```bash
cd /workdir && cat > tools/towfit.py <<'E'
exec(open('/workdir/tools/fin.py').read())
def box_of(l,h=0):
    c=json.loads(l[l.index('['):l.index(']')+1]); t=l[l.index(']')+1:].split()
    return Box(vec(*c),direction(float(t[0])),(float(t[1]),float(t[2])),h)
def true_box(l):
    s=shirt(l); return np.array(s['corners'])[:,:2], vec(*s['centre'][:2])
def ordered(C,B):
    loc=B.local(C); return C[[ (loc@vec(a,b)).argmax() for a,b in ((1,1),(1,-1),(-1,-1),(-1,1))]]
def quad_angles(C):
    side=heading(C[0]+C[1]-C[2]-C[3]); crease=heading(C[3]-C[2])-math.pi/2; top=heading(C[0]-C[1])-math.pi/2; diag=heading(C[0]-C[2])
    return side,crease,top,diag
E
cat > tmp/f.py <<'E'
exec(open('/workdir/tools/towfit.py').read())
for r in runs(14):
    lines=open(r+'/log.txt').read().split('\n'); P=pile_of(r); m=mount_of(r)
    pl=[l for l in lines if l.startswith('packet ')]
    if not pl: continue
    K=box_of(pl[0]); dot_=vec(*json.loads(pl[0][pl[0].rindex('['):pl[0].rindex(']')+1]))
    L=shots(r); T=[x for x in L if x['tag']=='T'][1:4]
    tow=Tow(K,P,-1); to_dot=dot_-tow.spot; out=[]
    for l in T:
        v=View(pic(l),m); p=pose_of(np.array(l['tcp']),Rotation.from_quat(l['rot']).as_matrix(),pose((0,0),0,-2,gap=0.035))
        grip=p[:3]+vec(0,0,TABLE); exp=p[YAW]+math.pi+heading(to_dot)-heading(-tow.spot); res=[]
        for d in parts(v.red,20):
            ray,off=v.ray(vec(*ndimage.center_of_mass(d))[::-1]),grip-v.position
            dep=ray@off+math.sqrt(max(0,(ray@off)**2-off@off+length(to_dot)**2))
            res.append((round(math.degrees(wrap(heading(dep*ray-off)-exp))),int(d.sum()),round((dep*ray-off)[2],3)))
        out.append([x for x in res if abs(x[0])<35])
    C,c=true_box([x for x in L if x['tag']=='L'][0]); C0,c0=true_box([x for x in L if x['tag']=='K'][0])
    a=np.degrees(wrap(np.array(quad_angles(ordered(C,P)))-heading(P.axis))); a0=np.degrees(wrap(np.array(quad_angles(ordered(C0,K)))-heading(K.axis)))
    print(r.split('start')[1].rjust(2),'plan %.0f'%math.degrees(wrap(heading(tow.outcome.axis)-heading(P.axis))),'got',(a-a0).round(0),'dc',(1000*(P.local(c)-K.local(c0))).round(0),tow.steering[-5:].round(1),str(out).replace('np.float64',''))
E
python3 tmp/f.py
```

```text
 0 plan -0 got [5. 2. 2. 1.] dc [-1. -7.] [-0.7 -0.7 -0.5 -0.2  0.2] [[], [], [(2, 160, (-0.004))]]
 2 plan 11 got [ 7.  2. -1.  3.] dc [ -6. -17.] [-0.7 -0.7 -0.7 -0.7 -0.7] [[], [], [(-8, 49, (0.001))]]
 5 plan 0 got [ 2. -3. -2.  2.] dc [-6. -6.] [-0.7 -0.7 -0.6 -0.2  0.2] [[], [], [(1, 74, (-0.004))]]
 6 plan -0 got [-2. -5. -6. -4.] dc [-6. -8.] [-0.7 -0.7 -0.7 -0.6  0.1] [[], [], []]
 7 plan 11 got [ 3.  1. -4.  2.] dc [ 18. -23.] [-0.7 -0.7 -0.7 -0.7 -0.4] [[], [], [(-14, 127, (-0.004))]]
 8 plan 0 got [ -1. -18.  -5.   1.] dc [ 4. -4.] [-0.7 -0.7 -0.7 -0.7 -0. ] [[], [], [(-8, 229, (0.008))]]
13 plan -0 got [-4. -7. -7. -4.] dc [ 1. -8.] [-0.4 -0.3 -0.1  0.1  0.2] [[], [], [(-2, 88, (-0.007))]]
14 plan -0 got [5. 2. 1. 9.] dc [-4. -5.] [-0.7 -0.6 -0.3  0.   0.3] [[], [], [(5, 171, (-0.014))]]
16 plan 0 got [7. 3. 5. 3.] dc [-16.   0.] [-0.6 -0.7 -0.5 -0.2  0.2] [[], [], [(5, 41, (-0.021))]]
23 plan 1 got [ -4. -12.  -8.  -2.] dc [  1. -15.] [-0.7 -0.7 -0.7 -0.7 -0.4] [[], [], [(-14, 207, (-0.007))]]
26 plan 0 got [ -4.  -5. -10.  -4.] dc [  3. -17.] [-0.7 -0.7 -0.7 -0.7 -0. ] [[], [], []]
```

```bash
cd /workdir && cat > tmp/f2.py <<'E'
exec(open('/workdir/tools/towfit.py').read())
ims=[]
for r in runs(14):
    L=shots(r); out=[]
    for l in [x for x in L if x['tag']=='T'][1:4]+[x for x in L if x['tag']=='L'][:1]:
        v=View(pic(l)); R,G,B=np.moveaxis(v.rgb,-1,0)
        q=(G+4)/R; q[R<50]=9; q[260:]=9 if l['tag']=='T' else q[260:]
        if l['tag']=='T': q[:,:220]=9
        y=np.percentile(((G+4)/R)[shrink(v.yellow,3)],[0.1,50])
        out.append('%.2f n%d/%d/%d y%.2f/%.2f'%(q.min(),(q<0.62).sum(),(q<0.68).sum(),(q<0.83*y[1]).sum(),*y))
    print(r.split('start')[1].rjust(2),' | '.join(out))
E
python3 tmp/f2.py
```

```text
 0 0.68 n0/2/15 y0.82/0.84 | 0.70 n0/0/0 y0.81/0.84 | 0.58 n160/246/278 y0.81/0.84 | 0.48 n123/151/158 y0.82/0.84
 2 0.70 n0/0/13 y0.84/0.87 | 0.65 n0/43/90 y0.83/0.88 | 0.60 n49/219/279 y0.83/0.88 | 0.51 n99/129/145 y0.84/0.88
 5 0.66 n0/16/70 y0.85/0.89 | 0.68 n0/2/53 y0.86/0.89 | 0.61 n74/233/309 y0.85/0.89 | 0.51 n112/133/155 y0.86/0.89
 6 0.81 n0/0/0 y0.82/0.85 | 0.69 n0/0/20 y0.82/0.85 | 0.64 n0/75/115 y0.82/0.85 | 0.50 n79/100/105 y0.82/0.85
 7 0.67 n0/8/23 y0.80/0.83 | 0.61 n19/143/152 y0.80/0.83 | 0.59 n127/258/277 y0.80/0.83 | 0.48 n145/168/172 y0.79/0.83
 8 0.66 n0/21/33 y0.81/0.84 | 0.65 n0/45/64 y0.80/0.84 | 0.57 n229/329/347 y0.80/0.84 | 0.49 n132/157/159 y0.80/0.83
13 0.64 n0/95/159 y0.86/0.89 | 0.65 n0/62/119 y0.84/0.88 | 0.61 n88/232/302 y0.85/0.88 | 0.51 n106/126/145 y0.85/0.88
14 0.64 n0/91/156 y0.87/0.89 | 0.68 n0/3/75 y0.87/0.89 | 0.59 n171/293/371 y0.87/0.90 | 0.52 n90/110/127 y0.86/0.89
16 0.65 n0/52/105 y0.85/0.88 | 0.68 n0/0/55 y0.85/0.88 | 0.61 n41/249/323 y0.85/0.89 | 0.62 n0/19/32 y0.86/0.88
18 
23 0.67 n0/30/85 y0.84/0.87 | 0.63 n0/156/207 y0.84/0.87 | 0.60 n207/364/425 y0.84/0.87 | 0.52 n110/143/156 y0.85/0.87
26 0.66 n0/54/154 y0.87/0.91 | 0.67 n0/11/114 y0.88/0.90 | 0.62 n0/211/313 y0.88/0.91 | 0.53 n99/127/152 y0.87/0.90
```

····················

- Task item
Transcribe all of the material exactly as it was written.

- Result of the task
```bash
cd /workdir && cat > tools/towfit.py <<'E'
exec(open('/workdir/tools/fin.py').read())
def box_of(l,h=0):
    c=json.loads(l[l.index('['):l.index(']')+1]); t=l[l.index(']')+1:].split()
    return Box(vec(*c),direction(float(t[0])),(float(t[1]),float(t[2])),h)
def true_box(l):
    s=shirt(l); return np.array(s['corners'])[:,:2], vec(*s['centre'][:2])
def ordered(C,B):
    loc=B.local(C); return C[[ (loc@vec(a,b)).argmax() for a,b in ((1,1),(1,-1),(-1,-1),(-1,1))]]
def quad_angles(C):
    side=heading(C[0]+C[1]-C[2]-C[3]); crease=heading(C[3]-C[2])-math.pi/2; top=heading(C[0]-C[1])-math.pi/2; diag=heading(C[0]-C[2])
    return side,crease,top,diag
E
cat > tmp/f.py <<'E'
exec(open('/workdir/tools/towfit.py').read())
for r in runs(14):
    lines=open(r+'/log.txt').read().split('\n'); P=pile_of(r); m=mount_of(r)
    pl=[l for l in lines if l.startswith('packet ')]
    if not pl: continue
    K=box_of(pl[0]); dot_=vec(*json.loads(pl[0][pl[0].rindex('['):pl[0].rindex(']')+1]))
    L=shots(r); T=[x for x in L if x['tag']=='T'][1:4]
    tow=Tow(K,P,-1); to_dot=dot_-tow.spot; out=[]
    for l in T:
        v=View(pic(l),m); p=pose_of(np.array(l['tcp']),Rotation.from_quat(l['rot']).as_matrix(),pose((0,0),0,-2,gap=0.035))
        grip=p[:3]+vec(0,0,TABLE); exp=p[YAW]+math.pi+heading(to_dot)-heading(-tow.spot); res=[]
        for d in parts(v.red,20):
            ray,off=v.ray(vec(*ndimage.center_of_mass(d))[::-1]),grip-v.position
            dep=ray@off+math.sqrt(max(0,(ray@off)**2-off@off+length(to_dot)**2))
            res.append((round(math.degrees(wrap(heading(dep*ray-off)-exp))),int(d.sum()),round((dep*ray-off)[2],3)))
        out.append([x for x in res if abs(x[0])<35])
    C,c=true_box([x for x in L if x['tag']=='L'][0]); C0,c0=true_box([x for x in L if x['tag']=='K'][0])
    a=np.degrees(wrap(np.array(quad_angles(ordered(C,P)))-heading(P.axis))); a0=np.degrees(wrap(np.array(quad_angles(ordered(C0,K)))-heading(K.axis)))
    print(r.split('start')[1].rjust(2),'plan %.0f'%math.degrees(wrap(heading(tow.outcome.axis)-heading(P.axis))),'got',(a-a0).round(0),'dc',(1000*(P.local(c)-K.local(c0))).round(0),tow.steering[-5:].round(1),str(out).replace('np.float64',''))
E
python3 tmp/f.py
```

```text
 0 plan -0 got [5. 2. 2. 1.] dc [-1. -7.] [-0.7 -0.7 -0.5 -0.2  0.2] [[], [], [(2, 160, (-0.004))]]
 2 plan 11 got [ 7.  2. -1.  3.] dc [ -6. -17.] [-0.7 -0.7 -0.7 -0.7 -0.7] [[], [], [(-8, 49, (0.001))]]
 5 plan 0 got [ 2. -3. -2.  2.] dc [-6. -6.] [-0.7 -0.7 -0.6 -0.2  0.2] [[], [], [(1, 74, (-0.004))]]
 6 plan -0 got [-2. -5. -6. -4.] dc [-6. -8.] [-0.7 -0.7 -0.7 -0.6  0.1] [[], [], []]
 7 plan 11 got [ 3.  1. -4.  2.] dc [ 18. -23.] [-0.7 -0.7 -0.7 -0.7 -0.4] [[], [], [(-14, 127, (-0.004))]]
 8 plan 0 got [ -1. -18.  -5.   1.] dc [ 4. -4.] [-0.7 -0.7 -0.7 -0.7 -0. ] [[], [], [(-8, 229, (0.008))]]
13 plan -0 got [-4. -7. -7. -4.] dc [ 1. -8.] [-0.4 -0.3 -0.1  0.1  0.2] [[], [], [(-2, 88, (-0.007))]]
14 plan -0 got [5. 2. 1. 9.] dc [-4. -5.] [-0.7 -0.6 -0.3  0.   0.3] [[], [], [(5, 171, (-0.014))]]
16 plan 0 got [7. 3. 5. 3.] dc [-16.   0.] [-0.6 -0.7 -0.5 -0.2  0.2] [[], [], [(5, 41, (-0.021))]]
23 plan 1 got [ -4. -12.  -8.  -2.] dc [  1. -15.] [-0.7 -0.7 -0.7 -0.7 -0.4] [[], [], [(-14, 207, (-0.007))]]
26 plan 0 got [ -4.  -5. -10.  -4.] dc [  3. -17.] [-0.7 -0.7 -0.7 -0.7 -0. ] [[], [], []]
```

```bash
cd /workdir && cat > tmp/f2.py <<'E'
exec(open('/workdir/tools/towfit.py').read())
ims=[]
for r in runs(14):
    L=shots(r); out=[]
    for l in [x for x in L if x['tag']=='T'][1:4]+[x for x in L if x['tag']=='L'][:1]:
        v=View(pic(l)); R,G,B=np.moveaxis(v.rgb,-1,0)
        q=(G+4)/R; q[R<50]=9; q[260:]=9 if l['tag']=='T' else q[260:]
        if l['tag']=='T': q[:,:220]=9
        y=np.percentile(((G+4)/R)[shrink(v.yellow,3)],[0.1,50])
        out.append('%.2f n%d/%d/%d y%.2f/%.2f'%(q.min(),(q<0.62).sum(),(q<0.68).sum(),(q<0.83*y[1]).sum(),*y))
    print(r.split('start')[1].rjust(2),' | '.join(out))
E
python3 tmp/f2.py
```

```text
 0 0.68 n0/2/15 y0.82/0.84 | 0.70 n0/0/0 y0.81/0.84 | 0.58 n160/246/278 y0.81/0.84 | 0.48 n123/151/158 y0.82/0.84
 2 0.70 n0/0/13 y0.84/0.87 | 0.65 n0/43/90 y0.83/0.88 | 0.60 n49/219/279 y0.83/0.88 | 0.51 n99/129/145 y0.84/0.88
 5 0.66 n0/16/70 y0.85/0.89 | 0.68 n0/2/53 y0.86/0.89 | 0.61 n74/233/309 y0.85/0.89 | 0.51 n112/133/155 y0.86/0.89
 6 0.81 n0/0/0 y0.82/0.85 | 0.69 n0/0/20 y0.82/0.85 | 0.64 n0/75/115 y0.82/0.85 | 0.50 n79/100/105 y0.82/0.85
 7 0.67 n0/8/23 y0.80/0.83 | 0.61 n19/143/152 y0.80/0.83 | 0.59 n127/258/277 y0.80/0.83 | 0.48 n145/168/172 y0.79/0.83
 8 0.66 n0/21/33 y0.81/0.84 | 0.65 n0/45/64 y0.80/0.84 | 0.57 n229/329/347 y0.80/0.84 | 0.49 n132/157/159 y0.80/0.83
13 0.64 n0/95/159 y0.86/0.89 | 0.65 n0/62/119 y0.84/0.88 | 0.61 n88/232/302 y0.85/0.88 | 0.51 n106/126/145 y0.85/0.88
14 0.64 n0/91/156 y0.87/0.89 | 0.68 n0/3/75 y0.87/0.89 | 0.59 n171/293/371 y0.87/0.90 | 0.52 n90/110/127 y0.86/0.89
16 0.65 n0/52/105 y0.85/0.88 | 0.68 n0/0/55 y0.85/0.88 | 0.61 n41/249/323 y0.85/0.89 | 0.62 n0/19/32 y0.86/0.88
18 
23 0.67 n0/30/85 y0.84/0.87 | 0.63 n0/156/207 y0.84/0.87 | 0.60 n207/364/425 y0.84/0.87 | 0.52 n110/143/156 y0.85/0.87
26 0.66 n0/54/154 y0.87/0.91 | 0.67 n0/11/114 y0.88/0.90 | 0.62 n0/211/313 y0.88/0.91 | 0.53 n99/127/152 y0.87/0.90
```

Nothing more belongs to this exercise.